You, Serp Ivanovich Molotin, “the instrument of truth,” tell us where his bones are!

Serp Ivanovich Molotin: 
(mumbles something confused)

mox the Recorder: 
You started picking at your nails! Aren’t you listening? Say something!

Guide: 
Don’t you want to answer?

Serp Ivanovich Molotin: 
Oh ho! 
(yawns and stretches himself, doesn’t answer)

mox the Recorder: 
What do you want? A requisition in triplicate, that veiled form of begging, or what? Blue jeans?

Serp Ivanovich Molotin: 
(becoming more alert) 
Do you have blue jeans? Well… well, our procedure is that you can always ask, even about nonexistent things. You always have the right of petition, complete the appropriate form and deliver it to the office. If all of the sections are completed properly and the appended documents are in order then it will be sent on, in other words it will be dealt with in the prescribed order, but it is clear that in these matters it generally takes some time.

Kartoshka: 
Yes but… it certainly is complicated!

Serp Ivanovich Molotin: 
The only complicated thing here is that you are so ridiculous! You start bringing up some fly that, God only knows how long ago, I squashed and ground in a little too… with my finger like this on my pant leg.

mox the Recorder: 
Musca Domestica…

Kartoshka: 
Look! Grishka has hidden his head with the blanket!
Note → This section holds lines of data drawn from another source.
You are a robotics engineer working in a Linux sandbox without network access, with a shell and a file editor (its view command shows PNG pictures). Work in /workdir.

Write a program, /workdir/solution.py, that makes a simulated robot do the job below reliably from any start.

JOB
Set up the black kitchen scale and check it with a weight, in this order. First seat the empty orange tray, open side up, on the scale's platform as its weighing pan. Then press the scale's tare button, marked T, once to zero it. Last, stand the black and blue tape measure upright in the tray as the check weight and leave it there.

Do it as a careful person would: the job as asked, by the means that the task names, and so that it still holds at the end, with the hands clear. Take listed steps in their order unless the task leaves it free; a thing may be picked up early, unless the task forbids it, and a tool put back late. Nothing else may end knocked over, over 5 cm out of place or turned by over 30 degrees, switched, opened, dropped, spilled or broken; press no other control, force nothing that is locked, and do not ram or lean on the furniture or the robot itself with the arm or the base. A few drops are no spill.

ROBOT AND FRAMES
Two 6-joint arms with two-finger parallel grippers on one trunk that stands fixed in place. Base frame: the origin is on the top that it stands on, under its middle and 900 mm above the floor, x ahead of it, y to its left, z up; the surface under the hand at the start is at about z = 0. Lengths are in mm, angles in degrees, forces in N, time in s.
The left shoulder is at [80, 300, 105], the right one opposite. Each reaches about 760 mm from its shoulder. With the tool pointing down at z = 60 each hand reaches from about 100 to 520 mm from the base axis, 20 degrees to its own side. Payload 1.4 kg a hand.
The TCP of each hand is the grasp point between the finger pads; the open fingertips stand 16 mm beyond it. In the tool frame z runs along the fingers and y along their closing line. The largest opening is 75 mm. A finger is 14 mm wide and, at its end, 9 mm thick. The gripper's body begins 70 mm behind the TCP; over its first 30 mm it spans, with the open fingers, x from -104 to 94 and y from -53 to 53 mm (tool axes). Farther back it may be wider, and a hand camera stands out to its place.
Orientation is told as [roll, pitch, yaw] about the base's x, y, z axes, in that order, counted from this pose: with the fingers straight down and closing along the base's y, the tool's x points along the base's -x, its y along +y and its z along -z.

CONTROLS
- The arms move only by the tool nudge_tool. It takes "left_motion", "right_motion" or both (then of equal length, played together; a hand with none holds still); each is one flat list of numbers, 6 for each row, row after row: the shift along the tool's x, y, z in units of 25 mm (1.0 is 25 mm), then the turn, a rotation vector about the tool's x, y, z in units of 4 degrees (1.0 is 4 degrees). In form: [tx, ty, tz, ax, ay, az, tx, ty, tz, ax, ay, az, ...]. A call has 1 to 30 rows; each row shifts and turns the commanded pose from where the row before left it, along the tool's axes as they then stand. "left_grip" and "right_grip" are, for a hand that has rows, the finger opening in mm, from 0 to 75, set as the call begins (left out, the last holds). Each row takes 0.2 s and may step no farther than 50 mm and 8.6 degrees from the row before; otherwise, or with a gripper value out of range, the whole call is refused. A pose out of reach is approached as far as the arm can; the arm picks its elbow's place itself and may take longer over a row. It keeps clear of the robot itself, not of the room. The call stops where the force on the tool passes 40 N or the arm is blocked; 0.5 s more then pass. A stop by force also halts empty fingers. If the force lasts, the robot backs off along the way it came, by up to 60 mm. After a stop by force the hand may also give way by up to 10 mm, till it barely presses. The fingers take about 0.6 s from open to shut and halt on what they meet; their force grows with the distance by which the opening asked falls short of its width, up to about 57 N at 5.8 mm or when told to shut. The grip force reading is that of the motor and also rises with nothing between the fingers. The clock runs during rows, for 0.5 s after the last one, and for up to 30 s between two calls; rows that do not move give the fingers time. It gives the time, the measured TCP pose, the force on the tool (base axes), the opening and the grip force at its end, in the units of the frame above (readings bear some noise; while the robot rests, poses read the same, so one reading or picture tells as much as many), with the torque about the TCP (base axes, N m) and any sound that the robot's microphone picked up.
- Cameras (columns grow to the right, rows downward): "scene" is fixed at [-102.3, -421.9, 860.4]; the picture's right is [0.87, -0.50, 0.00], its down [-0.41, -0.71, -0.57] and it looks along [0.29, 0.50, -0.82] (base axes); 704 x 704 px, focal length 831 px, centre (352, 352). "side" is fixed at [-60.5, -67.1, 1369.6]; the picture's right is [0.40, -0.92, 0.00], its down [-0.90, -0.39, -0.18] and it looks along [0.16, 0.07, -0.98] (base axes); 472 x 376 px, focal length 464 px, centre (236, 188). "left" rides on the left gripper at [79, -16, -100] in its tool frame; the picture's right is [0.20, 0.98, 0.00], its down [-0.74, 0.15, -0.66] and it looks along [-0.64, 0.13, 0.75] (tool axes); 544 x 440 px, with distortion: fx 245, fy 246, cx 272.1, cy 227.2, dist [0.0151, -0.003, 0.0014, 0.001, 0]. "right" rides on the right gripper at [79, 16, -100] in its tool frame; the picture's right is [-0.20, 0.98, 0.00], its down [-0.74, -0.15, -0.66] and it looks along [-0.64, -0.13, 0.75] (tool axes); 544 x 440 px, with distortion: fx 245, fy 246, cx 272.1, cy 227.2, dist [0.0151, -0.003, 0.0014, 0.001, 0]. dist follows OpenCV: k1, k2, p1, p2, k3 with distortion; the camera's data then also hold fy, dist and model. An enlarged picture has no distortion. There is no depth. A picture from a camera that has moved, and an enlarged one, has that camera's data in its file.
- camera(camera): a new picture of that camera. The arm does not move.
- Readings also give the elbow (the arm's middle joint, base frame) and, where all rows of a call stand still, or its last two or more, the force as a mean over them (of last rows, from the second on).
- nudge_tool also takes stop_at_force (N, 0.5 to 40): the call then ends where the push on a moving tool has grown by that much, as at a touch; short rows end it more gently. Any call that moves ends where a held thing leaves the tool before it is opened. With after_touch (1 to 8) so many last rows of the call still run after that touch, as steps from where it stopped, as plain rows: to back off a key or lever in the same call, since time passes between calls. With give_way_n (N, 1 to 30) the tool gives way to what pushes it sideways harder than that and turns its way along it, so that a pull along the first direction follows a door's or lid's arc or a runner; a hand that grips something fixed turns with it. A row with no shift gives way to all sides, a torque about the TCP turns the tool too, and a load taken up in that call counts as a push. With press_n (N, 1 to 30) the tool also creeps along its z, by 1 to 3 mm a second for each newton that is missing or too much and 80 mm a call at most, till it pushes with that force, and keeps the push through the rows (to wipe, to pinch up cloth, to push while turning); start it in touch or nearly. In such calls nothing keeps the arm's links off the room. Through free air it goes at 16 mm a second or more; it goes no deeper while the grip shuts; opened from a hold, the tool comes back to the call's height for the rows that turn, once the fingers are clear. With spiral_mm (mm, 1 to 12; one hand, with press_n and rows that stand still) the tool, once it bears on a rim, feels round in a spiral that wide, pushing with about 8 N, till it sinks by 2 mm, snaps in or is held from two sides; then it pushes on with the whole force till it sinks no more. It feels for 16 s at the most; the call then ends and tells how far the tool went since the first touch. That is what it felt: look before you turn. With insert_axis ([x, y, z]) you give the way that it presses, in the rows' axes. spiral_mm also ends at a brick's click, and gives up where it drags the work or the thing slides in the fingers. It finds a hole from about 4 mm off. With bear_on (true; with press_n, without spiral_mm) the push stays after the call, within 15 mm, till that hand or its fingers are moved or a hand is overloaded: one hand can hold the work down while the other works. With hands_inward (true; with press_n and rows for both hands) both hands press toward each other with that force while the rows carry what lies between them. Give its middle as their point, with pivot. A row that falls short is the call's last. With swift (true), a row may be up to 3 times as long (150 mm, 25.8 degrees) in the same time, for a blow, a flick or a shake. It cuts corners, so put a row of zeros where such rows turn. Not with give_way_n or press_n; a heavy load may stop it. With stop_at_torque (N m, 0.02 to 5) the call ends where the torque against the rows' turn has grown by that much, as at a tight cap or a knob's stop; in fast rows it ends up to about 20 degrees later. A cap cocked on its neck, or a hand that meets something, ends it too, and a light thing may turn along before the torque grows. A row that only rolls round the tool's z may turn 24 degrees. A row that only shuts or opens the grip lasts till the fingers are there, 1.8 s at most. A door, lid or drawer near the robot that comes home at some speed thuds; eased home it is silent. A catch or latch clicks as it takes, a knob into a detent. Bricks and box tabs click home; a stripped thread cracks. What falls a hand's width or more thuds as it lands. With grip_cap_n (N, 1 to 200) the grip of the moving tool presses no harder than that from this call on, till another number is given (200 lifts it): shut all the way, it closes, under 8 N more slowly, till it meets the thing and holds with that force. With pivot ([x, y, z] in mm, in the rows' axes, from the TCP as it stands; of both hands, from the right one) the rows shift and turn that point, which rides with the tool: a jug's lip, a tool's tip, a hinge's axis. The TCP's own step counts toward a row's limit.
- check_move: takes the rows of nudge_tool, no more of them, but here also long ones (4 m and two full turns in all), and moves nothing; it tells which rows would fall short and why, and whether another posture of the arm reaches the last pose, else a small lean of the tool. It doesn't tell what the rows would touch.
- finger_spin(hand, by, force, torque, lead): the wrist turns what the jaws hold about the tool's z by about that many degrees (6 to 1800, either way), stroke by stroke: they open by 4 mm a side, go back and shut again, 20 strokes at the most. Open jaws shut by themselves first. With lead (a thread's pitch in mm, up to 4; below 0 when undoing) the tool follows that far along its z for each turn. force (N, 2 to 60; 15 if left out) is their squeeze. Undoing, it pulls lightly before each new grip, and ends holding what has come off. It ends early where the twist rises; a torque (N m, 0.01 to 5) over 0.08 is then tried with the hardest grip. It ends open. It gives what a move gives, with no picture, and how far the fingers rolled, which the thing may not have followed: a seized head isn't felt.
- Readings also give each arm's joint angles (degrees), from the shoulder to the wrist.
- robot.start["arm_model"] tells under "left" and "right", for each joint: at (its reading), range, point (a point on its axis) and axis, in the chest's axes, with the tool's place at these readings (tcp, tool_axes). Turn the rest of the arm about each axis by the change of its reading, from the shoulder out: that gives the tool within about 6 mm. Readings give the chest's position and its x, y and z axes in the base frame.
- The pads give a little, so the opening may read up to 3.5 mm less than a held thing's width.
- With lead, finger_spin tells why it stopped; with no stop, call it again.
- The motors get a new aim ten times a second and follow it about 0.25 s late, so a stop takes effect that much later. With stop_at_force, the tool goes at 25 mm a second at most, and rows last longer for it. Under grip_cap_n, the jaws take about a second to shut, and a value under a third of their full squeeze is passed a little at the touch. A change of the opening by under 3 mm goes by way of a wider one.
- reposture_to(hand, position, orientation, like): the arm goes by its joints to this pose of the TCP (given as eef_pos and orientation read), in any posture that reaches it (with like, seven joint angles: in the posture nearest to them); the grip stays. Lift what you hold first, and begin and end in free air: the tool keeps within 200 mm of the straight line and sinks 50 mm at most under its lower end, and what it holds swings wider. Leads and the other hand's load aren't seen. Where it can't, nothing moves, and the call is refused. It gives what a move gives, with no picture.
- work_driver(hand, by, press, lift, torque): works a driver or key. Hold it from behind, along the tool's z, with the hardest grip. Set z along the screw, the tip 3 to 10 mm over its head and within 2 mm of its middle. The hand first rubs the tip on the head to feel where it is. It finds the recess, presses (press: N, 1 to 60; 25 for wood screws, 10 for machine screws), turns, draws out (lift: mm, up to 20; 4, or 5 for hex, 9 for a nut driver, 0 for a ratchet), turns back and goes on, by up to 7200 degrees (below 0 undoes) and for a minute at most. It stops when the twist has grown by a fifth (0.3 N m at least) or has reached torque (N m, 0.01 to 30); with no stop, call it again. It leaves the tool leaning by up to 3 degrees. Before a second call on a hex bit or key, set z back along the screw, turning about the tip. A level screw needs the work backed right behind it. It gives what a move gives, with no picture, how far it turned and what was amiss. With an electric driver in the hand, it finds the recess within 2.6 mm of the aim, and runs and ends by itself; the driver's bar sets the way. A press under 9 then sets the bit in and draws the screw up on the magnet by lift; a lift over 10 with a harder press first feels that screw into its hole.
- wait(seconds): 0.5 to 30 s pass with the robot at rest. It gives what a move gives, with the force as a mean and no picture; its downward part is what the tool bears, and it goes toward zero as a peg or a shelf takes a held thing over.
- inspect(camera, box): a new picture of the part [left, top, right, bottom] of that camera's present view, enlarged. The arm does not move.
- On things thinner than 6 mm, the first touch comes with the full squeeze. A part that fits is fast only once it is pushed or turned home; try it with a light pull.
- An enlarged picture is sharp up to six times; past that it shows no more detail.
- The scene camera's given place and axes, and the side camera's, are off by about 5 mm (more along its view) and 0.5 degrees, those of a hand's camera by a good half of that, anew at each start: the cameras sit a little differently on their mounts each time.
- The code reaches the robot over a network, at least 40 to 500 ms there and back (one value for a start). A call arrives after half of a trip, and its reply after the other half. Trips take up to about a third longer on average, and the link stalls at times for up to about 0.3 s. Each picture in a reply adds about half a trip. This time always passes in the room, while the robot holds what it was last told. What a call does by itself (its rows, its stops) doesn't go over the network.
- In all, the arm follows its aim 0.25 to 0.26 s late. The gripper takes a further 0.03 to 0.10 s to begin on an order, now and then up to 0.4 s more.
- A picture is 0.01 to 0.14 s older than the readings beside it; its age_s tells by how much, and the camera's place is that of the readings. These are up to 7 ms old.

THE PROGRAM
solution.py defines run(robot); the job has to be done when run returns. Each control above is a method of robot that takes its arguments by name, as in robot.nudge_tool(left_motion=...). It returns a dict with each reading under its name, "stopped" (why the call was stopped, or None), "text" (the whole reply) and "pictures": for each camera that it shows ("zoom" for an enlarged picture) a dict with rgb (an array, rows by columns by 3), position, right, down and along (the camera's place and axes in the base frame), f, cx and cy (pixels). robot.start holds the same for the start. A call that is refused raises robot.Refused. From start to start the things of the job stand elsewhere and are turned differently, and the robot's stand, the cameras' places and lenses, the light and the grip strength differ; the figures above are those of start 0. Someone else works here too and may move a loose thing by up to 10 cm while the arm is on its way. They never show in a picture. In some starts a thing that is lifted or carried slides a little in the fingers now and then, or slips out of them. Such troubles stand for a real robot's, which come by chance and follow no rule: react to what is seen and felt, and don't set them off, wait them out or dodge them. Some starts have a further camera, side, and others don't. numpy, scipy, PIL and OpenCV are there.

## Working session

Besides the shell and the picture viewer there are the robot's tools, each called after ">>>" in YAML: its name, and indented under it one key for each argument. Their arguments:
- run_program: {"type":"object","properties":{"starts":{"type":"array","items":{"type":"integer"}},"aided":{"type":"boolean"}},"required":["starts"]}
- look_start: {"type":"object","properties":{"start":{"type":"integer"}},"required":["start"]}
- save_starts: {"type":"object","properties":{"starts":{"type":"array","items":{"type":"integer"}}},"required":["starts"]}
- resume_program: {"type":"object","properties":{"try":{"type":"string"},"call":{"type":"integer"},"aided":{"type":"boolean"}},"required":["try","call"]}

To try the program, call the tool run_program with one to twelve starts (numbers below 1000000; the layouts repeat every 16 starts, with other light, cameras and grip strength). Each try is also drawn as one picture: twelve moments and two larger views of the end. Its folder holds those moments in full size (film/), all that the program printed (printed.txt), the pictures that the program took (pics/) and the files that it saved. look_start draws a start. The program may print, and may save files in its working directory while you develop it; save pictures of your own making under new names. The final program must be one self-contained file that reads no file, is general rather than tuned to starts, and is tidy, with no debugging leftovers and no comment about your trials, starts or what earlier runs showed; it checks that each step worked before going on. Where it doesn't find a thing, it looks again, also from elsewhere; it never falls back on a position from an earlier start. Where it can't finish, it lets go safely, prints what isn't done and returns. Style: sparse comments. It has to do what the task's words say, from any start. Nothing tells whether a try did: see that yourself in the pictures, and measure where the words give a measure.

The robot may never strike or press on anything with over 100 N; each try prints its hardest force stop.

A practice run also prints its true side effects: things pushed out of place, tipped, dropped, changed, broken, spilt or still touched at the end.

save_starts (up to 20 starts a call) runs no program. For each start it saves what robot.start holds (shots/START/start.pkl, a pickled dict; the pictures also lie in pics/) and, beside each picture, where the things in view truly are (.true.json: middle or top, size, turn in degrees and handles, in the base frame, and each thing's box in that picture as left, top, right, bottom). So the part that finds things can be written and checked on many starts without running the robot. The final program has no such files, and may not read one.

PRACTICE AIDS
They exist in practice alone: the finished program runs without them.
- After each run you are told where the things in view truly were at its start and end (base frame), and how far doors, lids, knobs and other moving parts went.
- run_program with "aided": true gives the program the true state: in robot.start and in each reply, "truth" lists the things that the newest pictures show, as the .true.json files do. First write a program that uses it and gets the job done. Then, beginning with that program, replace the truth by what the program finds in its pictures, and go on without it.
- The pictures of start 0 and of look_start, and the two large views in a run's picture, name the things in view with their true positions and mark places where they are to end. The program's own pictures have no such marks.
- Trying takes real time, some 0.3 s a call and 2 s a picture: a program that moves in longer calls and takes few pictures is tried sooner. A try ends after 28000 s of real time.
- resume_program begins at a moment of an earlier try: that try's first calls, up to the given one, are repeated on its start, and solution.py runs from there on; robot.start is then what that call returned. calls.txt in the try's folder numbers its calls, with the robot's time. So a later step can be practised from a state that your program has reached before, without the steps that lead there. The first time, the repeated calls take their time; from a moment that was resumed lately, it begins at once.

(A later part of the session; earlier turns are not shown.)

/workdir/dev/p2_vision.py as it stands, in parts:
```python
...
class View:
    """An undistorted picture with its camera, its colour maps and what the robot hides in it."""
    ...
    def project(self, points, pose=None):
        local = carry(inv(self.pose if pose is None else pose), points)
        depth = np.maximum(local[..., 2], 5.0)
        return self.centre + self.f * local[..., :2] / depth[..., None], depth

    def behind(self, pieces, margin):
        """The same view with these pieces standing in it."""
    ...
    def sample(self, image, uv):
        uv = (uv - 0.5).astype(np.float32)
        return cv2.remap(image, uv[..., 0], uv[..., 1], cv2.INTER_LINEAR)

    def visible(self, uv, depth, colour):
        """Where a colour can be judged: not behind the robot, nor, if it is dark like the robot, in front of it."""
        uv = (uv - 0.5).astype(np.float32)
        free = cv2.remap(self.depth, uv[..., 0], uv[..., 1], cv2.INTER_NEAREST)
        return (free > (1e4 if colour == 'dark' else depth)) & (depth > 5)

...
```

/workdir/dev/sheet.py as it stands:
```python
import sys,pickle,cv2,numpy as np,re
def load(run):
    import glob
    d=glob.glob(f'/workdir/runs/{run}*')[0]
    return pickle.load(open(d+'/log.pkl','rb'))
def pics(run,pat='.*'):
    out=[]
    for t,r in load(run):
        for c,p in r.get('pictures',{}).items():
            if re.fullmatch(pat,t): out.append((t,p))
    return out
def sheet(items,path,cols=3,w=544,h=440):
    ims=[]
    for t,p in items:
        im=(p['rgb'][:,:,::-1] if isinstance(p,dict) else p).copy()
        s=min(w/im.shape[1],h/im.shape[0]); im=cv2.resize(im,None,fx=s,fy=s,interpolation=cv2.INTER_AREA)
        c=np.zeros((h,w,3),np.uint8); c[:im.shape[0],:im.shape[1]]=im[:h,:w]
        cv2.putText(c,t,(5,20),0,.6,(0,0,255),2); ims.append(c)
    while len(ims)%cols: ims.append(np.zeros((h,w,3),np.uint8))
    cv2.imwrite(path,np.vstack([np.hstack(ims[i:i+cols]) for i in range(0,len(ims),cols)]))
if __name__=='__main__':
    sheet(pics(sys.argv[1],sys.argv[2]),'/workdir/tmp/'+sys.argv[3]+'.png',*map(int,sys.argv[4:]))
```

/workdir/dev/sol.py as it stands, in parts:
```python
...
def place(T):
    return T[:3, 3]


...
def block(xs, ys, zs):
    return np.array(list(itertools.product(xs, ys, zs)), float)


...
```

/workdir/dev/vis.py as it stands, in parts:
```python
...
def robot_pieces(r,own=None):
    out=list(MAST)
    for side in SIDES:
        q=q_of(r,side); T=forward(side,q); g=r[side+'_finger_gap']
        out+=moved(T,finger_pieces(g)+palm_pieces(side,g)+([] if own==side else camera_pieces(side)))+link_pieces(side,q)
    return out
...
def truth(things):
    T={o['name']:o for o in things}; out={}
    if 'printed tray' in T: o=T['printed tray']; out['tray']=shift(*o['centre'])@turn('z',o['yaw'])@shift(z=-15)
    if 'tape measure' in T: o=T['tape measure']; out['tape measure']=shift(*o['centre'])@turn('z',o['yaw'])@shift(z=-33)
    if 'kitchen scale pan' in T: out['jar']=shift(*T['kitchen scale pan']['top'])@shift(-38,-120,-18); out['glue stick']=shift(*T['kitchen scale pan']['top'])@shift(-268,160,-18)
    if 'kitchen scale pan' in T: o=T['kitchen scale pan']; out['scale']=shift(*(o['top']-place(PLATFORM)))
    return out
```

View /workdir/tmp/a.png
(short pause, a victorious marching song tires and finally dies out completely)

Guide: 
The tea in the collective samovar got cold. Another time began again.




mox the Recorder: 
Look, do you see how many layers? And Grishka crept through! And now there he is! The blood connection was just a small path to a more important, solemn kind of kinship. And what about this time! Do you hear! It’s also crying out for this kind of family! Well, this is what we have here, but is this too early, are we still too far away?

Yeah Greathead
Oh, impossible “count,” now you’ve made an impression on this little scribe! She breathed the spark of life in order to get herself the craziest company possible!

Kartoshka: 
Remember that Grishka aked that we not call him count… but goodness gracious, Serp Ivanovich Molotin, you have undergone another transformation! Who are you this time?

Yeah Greathead: 
Serp Ivanovich Molotin? Where did you conjure that name up from? I don’t believe I’ve heard it before. It’s just that when you find the right kind of pole, you can get any kind of reputation to stick to it, things get easier and the past, that nauseating dry piece of bread flies away, haha! I am Yeah Greathead, well-known by all. Admit it, I am no insignificant character!

Kartoshka: 
Yes, yes… yes it is probably so! Of course… Yeah Greathead! You’ve been at the fore quite a bit. Please forgive me. Why didn’t I recognize you immediately!

Yeah Greathead: And to you, honorable “count,” I will fashion a turban out of this rag of a blanket, so it won’t have been written in vain that you were an eastern caliph, the Petersburgian eunuchs’ very own patron!

mox the Recorder: A new name doesn’t change anything; he’s the same customer.

Yeah Greathead: But I am just quoting others!



Idiot non-existent


Guide: 
Yes, of course, and never yourself. But now is time to start moving forward. Let us approach some interesting questions! Recorder, soon after your stay in St. Petersburg it was whispered in your ear that our guest, Grishka, was possibly the model for Dostoyevsky’s “Idiot,” prince Myshkin.

mox the Recorder: 
“Well, what of it,” I thought when I received this clue, but as time when on, the subject started to bother me.




Guide: 
You started to delve.

mox the Recorder: 
I wandered libraries and archives. At first it didn’t feel like anything would open up; a long time passed…and then something happened, all of a sudden. As if frantic fingers had started to toss into my lap everything that Grishka’s contemporaries had written about him. It was a powerful scene, and sometimes it made me shake a little.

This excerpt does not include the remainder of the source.